Santos and Balimino had scattered
their stuff all over the tent, putting it where they wanted it, and I had not
gotten my stuff out yet when a jeep came by outside, honking. The guys in the
jeep said they needed a tail gunner ASAP for a mission that was set to go out
right then. Since the other guys had their stuff all spread out, and I didn't, I
volunteered to go. I went by the parachute department and got a parachute, flak
suit, and Mae West, and the guys in the jeep drove me to the plane that was on
the runway with its engines running, waiting for a tail gunner. They practically
threw me in the back door, and the plane taxied off immediately.
When we
were airborne, the pilot told us to test fire our guns, which I did. Then I sat
back to eat my breakfast of hardtack (a hard biscuit) and canned, scrambled,
dehydrated eggs, which came in a peel off can like you can buy Vienna Sausage in
now. As I sat on my flak suit eating my breakfast, I noticed puffs of black
smoke outside on the right side of our plane. I called the pilot and told him
that our right engine was backfiring black smoke. He replied, "You damn fool
- that's flak! Get under your steel helmet!" When they told you to "get under
your steel helmet," that meant to scrunch up into your helmet as far as you
could get to protect as much as possible. When I heard the pilot's say that, my
hardtack went one way and my eggs went the other as I scrambled to get into my
flak suit and under my steel helmet as far as possible.
About that time,
we got hit by enemy fighter planes. A burst of flak caught the Plexiglas dome
over my tail guns and knocked it off. I still have the scars on my face from
that close call. The cold air was harsh and tears were running down my face
- either from the freezing cold temperature or fear
- probably both! It wasn't
long until the tears started freezing on my face! I think I got a shared partial
kill credit for an enemy fighter on this mission, if I remember
correctly.
After we had dropped our bombs and the mission was over, we
noted that the hydraulic system was shot out. I looked back toward the turret
gunner, Donald B. Ellsworth, and thought he was dead because I saw a foot
hanging down with red fluid dripping from it. We had to feather the right engine
(shut it down and turn it inward so it would slice through the wind and not
cause a drag to endanger the plane). Not wanting to try to make it back to
Sardinia with a feathered engine, and not sure what the extent of the damage to
the rest of the plane was, we chose to land on the island of Corsica.

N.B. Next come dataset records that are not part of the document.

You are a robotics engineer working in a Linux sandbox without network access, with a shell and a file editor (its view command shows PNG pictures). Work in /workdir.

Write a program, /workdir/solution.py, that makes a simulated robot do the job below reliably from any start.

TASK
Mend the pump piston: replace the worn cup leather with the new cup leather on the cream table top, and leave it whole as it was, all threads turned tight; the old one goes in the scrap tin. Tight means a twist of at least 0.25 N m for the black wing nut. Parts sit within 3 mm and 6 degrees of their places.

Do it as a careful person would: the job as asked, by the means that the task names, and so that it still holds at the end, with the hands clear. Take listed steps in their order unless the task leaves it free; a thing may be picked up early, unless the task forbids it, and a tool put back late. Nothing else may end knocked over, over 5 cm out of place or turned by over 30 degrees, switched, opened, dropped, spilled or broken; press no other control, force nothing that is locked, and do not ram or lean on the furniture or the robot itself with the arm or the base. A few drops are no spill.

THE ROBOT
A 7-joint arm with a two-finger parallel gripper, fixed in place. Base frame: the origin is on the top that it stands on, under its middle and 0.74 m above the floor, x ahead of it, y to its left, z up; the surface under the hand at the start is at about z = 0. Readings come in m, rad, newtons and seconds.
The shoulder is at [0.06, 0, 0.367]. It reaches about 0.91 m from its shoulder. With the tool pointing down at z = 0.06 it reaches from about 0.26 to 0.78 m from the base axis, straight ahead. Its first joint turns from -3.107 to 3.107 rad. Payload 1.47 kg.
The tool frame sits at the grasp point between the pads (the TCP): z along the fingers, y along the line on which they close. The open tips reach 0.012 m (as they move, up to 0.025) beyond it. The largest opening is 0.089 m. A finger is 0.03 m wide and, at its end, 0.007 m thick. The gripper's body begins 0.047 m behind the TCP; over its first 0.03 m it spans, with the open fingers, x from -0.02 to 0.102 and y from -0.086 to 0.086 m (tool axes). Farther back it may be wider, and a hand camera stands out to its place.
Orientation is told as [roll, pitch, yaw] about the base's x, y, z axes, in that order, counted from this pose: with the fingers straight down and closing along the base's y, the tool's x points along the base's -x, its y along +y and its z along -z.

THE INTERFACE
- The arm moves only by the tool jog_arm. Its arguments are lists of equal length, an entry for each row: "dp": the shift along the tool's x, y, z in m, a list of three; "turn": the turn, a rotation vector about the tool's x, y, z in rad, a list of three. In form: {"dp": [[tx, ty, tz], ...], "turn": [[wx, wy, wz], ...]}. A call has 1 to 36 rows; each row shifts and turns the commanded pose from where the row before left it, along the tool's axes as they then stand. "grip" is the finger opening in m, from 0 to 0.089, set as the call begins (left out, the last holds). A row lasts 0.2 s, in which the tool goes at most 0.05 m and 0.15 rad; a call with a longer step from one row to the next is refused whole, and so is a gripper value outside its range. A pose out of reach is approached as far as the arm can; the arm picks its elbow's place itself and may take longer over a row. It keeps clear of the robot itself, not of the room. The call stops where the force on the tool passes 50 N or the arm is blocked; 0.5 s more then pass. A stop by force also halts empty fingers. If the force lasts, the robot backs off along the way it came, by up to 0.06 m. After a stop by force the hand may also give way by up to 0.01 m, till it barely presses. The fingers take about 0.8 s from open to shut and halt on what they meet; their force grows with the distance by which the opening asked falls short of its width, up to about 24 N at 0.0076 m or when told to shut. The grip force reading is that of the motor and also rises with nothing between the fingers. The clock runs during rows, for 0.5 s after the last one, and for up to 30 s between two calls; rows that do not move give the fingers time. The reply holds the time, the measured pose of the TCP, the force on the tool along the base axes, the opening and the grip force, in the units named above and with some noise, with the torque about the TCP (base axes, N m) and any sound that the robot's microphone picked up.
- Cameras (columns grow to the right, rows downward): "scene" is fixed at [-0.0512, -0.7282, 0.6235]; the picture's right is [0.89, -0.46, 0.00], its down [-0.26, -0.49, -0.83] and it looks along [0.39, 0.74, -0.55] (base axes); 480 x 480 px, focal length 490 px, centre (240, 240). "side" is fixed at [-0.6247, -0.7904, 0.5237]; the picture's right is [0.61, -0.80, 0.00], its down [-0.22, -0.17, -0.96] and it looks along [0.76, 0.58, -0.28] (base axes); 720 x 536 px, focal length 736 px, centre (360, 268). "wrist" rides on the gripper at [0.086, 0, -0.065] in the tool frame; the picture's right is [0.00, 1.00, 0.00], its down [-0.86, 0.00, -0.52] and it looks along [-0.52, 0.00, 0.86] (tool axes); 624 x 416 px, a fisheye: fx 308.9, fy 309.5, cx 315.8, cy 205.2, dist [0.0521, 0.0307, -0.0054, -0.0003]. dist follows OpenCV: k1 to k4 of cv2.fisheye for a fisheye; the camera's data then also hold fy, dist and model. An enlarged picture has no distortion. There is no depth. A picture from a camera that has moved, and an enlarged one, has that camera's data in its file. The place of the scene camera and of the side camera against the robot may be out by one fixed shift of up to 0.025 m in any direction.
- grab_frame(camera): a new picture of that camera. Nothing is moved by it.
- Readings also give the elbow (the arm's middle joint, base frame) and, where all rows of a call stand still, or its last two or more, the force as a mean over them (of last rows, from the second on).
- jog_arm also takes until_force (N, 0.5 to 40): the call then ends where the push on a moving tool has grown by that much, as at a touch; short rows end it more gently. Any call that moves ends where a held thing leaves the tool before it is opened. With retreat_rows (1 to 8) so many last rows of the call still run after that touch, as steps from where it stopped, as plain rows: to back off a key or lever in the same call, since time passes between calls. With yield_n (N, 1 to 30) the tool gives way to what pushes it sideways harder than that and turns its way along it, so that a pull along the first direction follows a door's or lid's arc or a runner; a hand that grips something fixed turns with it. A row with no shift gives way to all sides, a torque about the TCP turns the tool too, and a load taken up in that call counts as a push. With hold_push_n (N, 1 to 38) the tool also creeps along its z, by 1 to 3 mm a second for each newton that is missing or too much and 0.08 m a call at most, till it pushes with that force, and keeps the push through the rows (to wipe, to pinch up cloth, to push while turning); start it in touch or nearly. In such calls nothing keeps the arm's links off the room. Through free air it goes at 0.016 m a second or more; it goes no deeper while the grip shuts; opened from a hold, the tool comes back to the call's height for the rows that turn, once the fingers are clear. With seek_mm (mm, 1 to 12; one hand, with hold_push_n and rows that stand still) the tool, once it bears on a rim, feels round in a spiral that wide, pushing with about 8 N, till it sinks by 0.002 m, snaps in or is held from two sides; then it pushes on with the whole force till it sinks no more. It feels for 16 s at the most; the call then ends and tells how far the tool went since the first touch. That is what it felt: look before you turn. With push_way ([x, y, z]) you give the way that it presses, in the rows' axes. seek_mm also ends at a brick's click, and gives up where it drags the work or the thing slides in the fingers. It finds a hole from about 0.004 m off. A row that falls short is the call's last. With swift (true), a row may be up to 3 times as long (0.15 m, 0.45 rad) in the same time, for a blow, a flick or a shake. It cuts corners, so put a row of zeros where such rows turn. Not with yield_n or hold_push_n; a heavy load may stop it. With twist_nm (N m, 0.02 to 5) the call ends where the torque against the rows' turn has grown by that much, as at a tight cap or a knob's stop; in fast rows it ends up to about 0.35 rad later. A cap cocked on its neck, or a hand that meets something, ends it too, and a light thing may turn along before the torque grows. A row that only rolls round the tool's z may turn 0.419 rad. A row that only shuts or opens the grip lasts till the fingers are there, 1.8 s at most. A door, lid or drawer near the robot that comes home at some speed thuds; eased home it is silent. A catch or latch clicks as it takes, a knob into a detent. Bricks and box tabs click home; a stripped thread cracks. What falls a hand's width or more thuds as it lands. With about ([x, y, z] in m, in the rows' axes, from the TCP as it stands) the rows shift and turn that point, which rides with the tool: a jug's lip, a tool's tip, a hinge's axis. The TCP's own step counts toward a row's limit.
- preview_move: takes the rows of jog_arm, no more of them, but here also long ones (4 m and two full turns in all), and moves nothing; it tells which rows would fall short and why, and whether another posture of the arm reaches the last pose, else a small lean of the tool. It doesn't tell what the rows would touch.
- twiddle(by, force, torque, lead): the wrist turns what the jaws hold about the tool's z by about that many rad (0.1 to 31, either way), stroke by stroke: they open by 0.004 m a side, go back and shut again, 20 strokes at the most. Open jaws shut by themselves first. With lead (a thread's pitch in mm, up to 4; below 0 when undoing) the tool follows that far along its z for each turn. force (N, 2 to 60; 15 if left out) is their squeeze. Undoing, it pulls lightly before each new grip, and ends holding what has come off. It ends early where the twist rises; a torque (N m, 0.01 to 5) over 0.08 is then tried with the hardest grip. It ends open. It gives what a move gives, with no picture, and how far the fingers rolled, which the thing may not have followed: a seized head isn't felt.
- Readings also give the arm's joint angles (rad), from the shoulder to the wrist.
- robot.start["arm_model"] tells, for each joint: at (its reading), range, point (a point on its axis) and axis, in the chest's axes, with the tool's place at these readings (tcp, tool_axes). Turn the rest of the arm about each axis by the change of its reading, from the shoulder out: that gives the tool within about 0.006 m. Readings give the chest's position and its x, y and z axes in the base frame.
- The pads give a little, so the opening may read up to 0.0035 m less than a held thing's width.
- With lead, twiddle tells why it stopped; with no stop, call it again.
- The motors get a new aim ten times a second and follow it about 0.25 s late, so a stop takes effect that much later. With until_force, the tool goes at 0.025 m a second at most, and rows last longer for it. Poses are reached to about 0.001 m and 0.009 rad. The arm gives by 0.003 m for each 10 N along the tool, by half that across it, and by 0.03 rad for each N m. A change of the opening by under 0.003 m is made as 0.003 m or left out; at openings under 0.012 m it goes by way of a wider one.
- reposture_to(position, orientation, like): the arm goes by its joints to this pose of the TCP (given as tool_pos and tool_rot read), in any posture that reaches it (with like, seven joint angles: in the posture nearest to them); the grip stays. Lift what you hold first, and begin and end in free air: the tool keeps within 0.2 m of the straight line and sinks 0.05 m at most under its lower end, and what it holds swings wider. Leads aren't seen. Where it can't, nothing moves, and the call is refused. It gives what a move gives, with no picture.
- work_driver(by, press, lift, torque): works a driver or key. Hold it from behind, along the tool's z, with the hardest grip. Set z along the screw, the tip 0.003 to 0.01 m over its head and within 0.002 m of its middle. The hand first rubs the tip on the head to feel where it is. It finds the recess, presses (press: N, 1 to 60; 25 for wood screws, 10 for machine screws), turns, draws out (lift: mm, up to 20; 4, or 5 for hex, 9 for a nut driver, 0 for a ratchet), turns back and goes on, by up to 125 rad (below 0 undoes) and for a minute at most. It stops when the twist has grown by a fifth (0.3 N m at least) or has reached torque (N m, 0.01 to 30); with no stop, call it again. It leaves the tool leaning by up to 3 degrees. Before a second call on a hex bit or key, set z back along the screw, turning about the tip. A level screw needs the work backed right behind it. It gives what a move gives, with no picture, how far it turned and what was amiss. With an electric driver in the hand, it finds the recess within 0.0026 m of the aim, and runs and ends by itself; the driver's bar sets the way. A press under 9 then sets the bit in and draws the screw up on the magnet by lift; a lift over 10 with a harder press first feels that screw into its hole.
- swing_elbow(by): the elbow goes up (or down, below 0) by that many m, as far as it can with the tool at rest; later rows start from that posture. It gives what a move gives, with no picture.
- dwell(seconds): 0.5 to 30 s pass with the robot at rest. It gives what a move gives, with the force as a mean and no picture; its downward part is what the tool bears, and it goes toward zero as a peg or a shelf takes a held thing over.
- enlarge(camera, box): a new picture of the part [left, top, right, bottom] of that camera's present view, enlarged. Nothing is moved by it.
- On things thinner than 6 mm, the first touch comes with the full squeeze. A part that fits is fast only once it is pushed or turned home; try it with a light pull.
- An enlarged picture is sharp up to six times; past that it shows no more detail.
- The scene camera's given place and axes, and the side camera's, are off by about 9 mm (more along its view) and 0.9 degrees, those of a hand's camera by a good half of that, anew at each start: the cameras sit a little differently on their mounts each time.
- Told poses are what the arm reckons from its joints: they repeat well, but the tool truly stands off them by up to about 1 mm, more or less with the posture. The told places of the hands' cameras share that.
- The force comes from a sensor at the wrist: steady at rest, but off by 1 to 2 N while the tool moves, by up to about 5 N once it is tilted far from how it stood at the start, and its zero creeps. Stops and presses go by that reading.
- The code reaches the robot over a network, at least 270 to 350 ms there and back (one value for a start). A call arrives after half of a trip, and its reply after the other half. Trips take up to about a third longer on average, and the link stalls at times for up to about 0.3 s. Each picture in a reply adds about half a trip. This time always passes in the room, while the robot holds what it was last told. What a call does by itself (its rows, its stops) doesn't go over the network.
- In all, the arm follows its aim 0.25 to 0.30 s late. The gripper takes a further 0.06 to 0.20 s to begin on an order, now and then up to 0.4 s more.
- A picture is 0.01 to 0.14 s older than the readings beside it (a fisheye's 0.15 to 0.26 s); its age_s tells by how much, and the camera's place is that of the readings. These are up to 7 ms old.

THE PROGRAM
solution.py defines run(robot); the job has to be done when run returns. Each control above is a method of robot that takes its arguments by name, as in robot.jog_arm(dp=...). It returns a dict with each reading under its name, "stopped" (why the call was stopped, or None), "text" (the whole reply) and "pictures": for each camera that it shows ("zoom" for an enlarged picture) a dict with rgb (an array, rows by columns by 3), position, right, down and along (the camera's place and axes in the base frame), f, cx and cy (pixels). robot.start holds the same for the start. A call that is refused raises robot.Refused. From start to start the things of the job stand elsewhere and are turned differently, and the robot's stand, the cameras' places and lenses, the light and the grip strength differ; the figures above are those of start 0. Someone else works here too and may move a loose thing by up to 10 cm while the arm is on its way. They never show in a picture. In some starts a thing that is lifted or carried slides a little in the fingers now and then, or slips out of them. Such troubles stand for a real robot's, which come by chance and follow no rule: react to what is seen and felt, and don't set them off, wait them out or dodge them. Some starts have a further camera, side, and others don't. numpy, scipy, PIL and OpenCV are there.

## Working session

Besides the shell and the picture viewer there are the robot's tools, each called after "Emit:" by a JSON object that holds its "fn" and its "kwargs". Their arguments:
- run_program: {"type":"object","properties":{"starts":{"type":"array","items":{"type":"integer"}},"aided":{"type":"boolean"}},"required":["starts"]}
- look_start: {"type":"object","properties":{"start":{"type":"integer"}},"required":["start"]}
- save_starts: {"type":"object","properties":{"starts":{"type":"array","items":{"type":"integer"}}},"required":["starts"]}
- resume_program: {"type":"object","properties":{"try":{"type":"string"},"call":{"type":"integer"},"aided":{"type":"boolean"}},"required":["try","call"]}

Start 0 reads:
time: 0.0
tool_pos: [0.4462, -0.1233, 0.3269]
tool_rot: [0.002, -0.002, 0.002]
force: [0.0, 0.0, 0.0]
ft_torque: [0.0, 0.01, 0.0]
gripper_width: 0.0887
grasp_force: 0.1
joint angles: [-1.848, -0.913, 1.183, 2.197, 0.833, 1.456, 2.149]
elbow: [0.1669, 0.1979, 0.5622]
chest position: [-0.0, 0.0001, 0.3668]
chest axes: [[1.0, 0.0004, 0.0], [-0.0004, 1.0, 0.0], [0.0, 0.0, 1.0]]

When we landed, I saw Ellsworth climbing out of the
plane and I sure was glad to see him. I realized then that the red fluid I saw
dripping from his foot was not blood, but hydraulic fluid, and I sure was
relieved. No one was seriously injured. The pilot said, "Who was that damn fool
who called in and said that the right engine was backfiring black puffs of
smoke?" Reluctantly, I admitted, "Me." He stared at me a second, then said,
"First mission?" "Yeah," I replied, "I had never seen flak and thought it had to
hit you to explode." I found out that day, it didn't. The flak explosions were
set to go off at a certain altitude and if you were in the area, you got hit
with its shrapnel and we certainly did. I walked around the plane and counted 86
holes where the flak had torn through the plane's aluminum skin, leaving holes
the size of an English pea all the way to holes the size of a man's
fist.
We couldn't fly back to Sardinia with the hydraulic system out and
the other damages, so we got a loaner plane from the base there on Corsica and
flew back to Decimo at Sardinia. After this mission, I decided that perhaps I
had picked the wrong vocation.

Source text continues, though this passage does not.